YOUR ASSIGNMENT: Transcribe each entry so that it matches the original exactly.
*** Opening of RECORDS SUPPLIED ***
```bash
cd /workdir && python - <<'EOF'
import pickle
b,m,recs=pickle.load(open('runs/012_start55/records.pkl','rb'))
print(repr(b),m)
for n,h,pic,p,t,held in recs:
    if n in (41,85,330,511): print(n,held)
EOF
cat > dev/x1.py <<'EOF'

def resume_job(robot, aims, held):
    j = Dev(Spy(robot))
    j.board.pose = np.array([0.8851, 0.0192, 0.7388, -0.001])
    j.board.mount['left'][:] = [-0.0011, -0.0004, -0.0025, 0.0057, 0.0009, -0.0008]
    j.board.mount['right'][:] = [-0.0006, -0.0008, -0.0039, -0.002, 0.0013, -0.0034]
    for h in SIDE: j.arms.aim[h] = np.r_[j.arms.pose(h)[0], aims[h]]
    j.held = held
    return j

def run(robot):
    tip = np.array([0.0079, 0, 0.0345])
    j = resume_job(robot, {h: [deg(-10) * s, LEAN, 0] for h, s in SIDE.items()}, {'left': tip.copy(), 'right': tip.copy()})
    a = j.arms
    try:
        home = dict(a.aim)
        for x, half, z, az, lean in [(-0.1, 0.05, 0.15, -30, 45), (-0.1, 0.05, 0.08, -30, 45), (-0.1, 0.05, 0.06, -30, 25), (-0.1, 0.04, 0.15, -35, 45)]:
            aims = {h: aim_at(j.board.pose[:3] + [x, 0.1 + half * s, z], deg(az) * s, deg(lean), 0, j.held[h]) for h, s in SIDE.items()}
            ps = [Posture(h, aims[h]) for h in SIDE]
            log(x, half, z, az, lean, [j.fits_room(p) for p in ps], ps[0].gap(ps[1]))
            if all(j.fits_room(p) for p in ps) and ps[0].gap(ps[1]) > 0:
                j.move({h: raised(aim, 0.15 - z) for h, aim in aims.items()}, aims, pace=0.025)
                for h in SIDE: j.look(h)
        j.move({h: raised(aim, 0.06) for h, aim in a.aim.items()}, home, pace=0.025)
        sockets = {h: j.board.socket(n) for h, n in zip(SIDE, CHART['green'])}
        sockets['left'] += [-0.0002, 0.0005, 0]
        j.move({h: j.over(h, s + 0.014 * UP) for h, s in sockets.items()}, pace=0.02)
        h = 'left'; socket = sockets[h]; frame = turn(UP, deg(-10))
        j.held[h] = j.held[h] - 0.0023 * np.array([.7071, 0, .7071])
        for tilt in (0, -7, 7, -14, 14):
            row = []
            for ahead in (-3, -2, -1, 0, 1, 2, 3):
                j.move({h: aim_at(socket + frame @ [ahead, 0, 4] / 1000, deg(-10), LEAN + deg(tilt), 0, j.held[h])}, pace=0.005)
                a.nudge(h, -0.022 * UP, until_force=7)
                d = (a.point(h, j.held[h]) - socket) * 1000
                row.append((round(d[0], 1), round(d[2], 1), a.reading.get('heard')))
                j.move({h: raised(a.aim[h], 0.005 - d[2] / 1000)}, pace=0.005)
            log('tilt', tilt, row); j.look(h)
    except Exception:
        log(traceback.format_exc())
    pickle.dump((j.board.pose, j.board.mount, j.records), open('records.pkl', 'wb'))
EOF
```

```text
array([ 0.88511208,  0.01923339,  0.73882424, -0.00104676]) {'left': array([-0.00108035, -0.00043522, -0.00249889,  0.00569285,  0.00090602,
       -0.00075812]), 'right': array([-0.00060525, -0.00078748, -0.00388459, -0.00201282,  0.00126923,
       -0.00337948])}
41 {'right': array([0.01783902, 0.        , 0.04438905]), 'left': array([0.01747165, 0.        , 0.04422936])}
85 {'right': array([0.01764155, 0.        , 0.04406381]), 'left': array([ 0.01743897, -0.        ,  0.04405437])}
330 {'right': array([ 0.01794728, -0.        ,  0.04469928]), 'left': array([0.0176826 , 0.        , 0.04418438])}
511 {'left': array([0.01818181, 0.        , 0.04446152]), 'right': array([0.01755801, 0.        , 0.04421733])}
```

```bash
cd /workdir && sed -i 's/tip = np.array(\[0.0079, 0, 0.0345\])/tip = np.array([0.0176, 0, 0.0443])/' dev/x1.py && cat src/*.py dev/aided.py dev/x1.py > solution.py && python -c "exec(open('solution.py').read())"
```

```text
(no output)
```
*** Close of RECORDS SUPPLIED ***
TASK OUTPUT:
```bash
cd /workdir && python - <<'EOF'
import pickle
b,m,recs=pickle.load(open('runs/012_start55/records.pkl','rb'))
print(repr(b),m)
for n,h,pic,p,t,held in recs:
    if n in (41,85,330,511): print(n,held)
EOF
cat > dev/x1.py <<'EOF'

def resume_job(robot, aims, held):
    j = Dev(Spy(robot))
    j.board.pose = np.array([0.8851, 0.0192, 0.7388, -0.001])
    j.board.mount['left'][:] = [-0.0011, -0.0004, -0.0025, 0.0057, 0.0009, -0.0008]
    j.board.mount['right'][:] = [-0.0006, -0.0008, -0.0039, -0.002, 0.0013, -0.0034]
    for h in SIDE: j.arms.aim[h] = np.r_[j.arms.pose(h)[0], aims[h]]
    j.held = held
    return j

def run(robot):
    tip = np.array([0.0079, 0, 0.0345])
    j = resume_job(robot, {h: [deg(-10) * s, LEAN, 0] for h, s in SIDE.items()}, {'left': tip.copy(), 'right': tip.copy()})
    a = j.arms
    try:
        home = dict(a.aim)
        for x, half, z, az, lean in [(-0.1, 0.05, 0.15, -30, 45), (-0.1, 0.05, 0.08, -30, 45), (-0.1, 0.05, 0.06, -30, 25), (-0.1, 0.04, 0.15, -35, 45)]:
            aims = {h: aim_at(j.board.pose[:3] + [x, 0.1 + half * s, z], deg(az) * s, deg(lean), 0, j.held[h]) for h, s in SIDE.items()}
            ps = [Posture(h, aims[h]) for h in SIDE]
            log(x, half, z, az, lean, [j.fits_room(p) for p in ps], ps[0].gap(ps[1]))
            if all(j.fits_room(p) for p in ps) and ps[0].gap(ps[1]) > 0:
                j.move({h: raised(aim, 0.15 - z) for h, aim in aims.items()}, aims, pace=0.025)
                for h in SIDE: j.look(h)
        j.move({h: raised(aim, 0.06) for h, aim in a.aim.items()}, home, pace=0.025)
        sockets = {h: j.board.socket(n) for h, n in zip(SIDE, CHART['green'])}
        sockets['left'] += [-0.0002, 0.0005, 0]
        j.move({h: j.over(h, s + 0.014 * UP) for h, s in sockets.items()}, pace=0.02)
        h = 'left'; socket = sockets[h]; frame = turn(UP, deg(-10))
        j.held[h] = j.held[h] - 0.0023 * np.array([.7071, 0, .7071])
        for tilt in (0, -7, 7, -14, 14):
            row = []
            for ahead in (-3, -2, -1, 0, 1, 2, 3):
                j.move({h: aim_at(socket + frame @ [ahead, 0, 4] / 1000, deg(-10), LEAN + deg(tilt), 0, j.held[h])}, pace=0.005)
                a.nudge(h, -0.022 * UP, until_force=7)
                d = (a.point(h, j.held[h]) - socket) * 1000
                row.append((round(d[0], 1), round(d[2], 1), a.reading.get('heard')))
                j.move({h: raised(a.aim[h], 0.005 - d[2] / 1000)}, pace=0.005)
            log('tilt', tilt, row); j.look(h)
    except Exception:
        log(traceback.format_exc())
    pickle.dump((j.board.pose, j.board.mount, j.records), open('records.pkl', 'wb'))
EOF
```

```text
array([ 0.88511208,  0.01923339,  0.73882424, -0.00104676]) {'left': array([-0.00108035, -0.00043522, -0.00249889,  0.00569285,  0.00090602,
       -0.00075812]), 'right': array([-0.00060525, -0.00078748, -0.00388459, -0.00201282,  0.00126923,
       -0.00337948])}
41 {'right': array([0.01783902, 0.        , 0.04438905]), 'left': array([0.01747165, 0.        , 0.04422936])}
85 {'right': array([0.01764155, 0.        , 0.04406381]), 'left': array([ 0.01743897, -0.        ,  0.04405437])}
330 {'right': array([ 0.01794728, -0.        ,  0.04469928]), 'left': array([0.0176826 , 0.        , 0.04418438])}
511 {'left': array([0.01818181, 0.        , 0.04446152]), 'right': array([0.01755801, 0.        , 0.04421733])}
```

```bash
cd /workdir && sed -i 's/tip = np.array(\[0.0079, 0, 0.0345\])/tip = np.array([0.0176, 0, 0.0443])/' dev/x1.py && cat src/*.py dev/aided.py dev/x1.py > solution.py && python -c "exec(open('solution.py').read())"
```

```text
(no output)
```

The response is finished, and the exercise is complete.